İstanbul-Ankara karayolundan takip ederken Gerede sapağından sapın ve Karabük yönüne devam edin. İstanbul'a 400, Ankara'ya 230 km. uzaklıkta. Karabük'e ise sadece 8 km. Otobüsle gidecekseniz, Karabük-Ankara ve İstanbul seferleri oldukça sık. Karabük'ten Safranbolu'ya da minibüs bulmak hiç zor değil.

Ne yapılır?
Çarşı içini adım adım gezin. Evleri ve kapılarını iyice inceleyin.
Hıdırlık Tepesi'ne çıkabilirsiniz, manzara çok güzel.
Safranbolu lokumu ve ev maketleri alabilirsiniz. Maketler 10-20 YTL'ye satılıyor.
Civar köyler Eflani, Yörük köyü ve Ovacık ziyaret etmeye değer.

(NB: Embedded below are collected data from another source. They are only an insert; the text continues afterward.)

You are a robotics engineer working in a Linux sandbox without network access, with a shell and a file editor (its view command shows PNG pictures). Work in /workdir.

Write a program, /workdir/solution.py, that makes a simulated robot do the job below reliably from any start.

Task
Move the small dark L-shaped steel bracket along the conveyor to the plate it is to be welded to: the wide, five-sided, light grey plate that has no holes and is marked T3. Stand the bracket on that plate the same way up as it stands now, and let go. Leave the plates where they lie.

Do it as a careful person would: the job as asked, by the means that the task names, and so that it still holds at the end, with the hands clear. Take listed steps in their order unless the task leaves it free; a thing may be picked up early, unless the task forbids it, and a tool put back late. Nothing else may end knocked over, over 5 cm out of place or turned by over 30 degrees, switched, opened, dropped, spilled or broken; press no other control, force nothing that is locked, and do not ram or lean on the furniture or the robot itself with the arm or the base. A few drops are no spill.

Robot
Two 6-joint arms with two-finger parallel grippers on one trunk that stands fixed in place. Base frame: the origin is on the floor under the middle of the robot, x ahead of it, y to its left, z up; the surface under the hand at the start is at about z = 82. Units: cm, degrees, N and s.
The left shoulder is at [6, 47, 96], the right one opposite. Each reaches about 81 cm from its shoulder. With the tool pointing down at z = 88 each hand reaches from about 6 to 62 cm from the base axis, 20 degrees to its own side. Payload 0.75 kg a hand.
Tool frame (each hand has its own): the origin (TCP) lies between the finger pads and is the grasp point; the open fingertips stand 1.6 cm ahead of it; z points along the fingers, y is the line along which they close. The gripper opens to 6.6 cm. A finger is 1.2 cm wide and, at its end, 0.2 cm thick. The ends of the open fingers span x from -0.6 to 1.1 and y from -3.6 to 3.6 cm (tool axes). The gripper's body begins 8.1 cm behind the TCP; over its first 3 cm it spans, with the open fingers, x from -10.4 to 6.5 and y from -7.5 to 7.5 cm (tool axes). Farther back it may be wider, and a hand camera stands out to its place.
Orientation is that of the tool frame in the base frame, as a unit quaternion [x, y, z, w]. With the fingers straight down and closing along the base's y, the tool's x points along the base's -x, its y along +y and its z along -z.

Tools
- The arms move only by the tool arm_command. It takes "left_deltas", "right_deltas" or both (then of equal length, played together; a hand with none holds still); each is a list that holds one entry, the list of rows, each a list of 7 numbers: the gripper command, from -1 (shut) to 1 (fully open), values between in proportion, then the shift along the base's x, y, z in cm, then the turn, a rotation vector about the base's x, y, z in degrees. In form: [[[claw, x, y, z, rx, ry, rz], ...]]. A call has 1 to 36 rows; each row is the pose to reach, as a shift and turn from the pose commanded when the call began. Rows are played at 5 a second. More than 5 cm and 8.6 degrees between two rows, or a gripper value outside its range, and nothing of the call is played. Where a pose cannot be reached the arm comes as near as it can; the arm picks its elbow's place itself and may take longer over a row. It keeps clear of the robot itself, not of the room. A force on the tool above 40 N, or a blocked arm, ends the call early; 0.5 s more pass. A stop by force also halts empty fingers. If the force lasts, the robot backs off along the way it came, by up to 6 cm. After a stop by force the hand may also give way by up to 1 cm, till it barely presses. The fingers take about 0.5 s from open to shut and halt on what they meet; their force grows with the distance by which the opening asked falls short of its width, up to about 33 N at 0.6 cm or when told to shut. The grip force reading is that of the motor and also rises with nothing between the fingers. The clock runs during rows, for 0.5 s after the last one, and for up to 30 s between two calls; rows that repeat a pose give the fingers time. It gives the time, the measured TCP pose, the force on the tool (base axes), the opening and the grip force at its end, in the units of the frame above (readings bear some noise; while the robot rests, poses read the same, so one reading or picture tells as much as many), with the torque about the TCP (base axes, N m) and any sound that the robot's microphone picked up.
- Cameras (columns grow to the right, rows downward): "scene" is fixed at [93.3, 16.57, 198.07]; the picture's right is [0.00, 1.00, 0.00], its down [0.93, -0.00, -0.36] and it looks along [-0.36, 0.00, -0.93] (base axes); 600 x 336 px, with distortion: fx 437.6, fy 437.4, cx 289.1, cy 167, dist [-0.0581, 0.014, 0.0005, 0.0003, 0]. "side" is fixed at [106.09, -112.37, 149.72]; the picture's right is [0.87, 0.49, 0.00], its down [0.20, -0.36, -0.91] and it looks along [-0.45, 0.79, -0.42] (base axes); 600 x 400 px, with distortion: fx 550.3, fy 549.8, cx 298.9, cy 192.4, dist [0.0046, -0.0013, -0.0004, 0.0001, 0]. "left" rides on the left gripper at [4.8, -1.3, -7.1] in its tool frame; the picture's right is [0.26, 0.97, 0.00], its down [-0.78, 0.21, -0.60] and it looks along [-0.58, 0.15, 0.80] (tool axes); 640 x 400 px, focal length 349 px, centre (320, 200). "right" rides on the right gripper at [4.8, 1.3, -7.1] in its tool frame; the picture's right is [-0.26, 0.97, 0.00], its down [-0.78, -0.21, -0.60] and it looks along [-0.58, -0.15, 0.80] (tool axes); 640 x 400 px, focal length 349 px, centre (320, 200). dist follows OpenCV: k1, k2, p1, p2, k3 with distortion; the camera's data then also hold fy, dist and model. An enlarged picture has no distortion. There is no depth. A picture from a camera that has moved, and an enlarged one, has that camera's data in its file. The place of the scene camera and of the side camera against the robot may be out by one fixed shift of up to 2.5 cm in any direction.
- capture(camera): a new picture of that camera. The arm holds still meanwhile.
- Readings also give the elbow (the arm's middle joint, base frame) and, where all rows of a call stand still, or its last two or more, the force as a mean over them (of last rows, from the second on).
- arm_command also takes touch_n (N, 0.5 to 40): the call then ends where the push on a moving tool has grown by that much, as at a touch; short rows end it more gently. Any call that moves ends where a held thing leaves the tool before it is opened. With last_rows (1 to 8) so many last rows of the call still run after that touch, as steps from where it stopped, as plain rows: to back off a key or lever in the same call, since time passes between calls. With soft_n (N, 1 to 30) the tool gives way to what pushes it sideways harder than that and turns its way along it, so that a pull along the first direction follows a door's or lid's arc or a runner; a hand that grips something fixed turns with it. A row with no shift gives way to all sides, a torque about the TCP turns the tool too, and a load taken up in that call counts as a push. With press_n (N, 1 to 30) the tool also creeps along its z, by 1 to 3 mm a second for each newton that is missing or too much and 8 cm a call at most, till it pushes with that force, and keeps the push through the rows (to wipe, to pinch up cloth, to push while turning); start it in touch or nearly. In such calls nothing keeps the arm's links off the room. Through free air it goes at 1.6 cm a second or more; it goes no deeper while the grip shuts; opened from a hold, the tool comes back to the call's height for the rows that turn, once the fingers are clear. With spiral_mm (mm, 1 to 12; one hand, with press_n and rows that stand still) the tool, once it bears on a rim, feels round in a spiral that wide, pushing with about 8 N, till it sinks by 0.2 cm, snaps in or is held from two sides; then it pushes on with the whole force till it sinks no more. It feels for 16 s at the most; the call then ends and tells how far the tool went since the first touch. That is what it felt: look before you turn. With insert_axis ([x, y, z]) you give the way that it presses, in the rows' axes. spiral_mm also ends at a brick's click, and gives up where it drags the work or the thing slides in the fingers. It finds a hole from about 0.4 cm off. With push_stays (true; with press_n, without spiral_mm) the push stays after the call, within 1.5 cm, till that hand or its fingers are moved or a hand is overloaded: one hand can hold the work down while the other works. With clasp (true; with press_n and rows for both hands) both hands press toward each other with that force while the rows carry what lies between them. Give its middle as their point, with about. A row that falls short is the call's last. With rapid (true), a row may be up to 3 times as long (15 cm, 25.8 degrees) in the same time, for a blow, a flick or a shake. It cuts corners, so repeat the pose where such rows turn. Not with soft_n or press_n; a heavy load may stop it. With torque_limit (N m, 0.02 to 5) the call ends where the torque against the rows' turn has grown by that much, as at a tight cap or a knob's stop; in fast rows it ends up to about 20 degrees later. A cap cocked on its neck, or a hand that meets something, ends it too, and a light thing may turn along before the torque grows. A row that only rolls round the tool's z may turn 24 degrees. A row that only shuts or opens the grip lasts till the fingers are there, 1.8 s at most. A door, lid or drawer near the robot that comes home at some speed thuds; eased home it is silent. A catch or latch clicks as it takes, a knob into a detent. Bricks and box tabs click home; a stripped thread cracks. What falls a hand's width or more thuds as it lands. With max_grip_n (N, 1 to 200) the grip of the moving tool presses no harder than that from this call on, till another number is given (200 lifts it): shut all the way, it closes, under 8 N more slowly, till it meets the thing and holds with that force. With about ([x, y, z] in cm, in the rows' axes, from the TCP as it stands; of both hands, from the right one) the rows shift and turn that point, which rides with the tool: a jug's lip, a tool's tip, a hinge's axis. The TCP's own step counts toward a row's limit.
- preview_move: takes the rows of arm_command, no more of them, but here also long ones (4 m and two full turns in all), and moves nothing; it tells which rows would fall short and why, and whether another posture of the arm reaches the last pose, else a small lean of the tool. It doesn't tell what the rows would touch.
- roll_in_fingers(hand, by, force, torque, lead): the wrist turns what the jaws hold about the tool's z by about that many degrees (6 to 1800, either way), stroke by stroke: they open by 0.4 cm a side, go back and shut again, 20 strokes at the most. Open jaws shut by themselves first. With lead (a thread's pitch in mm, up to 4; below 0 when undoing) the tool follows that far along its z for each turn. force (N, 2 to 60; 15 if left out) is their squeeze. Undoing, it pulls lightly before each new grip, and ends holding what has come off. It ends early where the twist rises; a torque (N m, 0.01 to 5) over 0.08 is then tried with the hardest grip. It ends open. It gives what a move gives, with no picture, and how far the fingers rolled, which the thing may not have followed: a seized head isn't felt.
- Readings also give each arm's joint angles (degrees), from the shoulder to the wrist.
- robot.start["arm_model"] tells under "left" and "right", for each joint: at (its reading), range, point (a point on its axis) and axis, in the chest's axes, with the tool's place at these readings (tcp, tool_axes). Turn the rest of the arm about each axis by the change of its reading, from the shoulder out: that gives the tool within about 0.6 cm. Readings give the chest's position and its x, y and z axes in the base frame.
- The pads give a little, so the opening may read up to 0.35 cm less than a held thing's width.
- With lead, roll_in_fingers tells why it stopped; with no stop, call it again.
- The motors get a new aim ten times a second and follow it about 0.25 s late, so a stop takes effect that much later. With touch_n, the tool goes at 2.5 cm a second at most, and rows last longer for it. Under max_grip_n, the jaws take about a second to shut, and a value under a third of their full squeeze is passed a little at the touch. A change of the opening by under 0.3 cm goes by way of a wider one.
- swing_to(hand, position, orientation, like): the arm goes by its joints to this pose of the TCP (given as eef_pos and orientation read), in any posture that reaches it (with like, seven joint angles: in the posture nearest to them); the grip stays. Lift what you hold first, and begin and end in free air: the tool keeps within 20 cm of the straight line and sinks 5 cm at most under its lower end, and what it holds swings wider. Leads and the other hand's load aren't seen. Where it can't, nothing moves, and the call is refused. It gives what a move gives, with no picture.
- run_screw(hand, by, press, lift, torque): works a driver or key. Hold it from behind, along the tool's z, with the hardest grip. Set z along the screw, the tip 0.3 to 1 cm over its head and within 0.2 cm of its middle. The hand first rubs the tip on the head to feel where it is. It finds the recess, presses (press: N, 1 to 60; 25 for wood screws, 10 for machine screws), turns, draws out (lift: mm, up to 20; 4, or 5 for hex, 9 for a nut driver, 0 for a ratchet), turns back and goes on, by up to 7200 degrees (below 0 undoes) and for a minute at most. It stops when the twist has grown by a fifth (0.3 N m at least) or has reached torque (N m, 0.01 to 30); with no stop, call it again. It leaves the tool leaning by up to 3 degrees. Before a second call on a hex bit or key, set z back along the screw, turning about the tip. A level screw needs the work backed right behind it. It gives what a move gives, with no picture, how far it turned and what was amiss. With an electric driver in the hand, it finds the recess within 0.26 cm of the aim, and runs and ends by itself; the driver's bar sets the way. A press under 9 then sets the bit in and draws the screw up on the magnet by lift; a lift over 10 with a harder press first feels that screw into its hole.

Safranbolu yakınlarında birçok bölgede doğa yürüyüşleri yapılıyor. Bir turizm şirketi aracılığıyla gitmekte fayda var çünkü kaybolma riski oldukça yüksek!
Bir saat mesafedeki Devrek, bastonlarıyla ünlü. Ben gitmedim ama gidenler memnun döndüler.
Bartın ve Amasra çok yakın.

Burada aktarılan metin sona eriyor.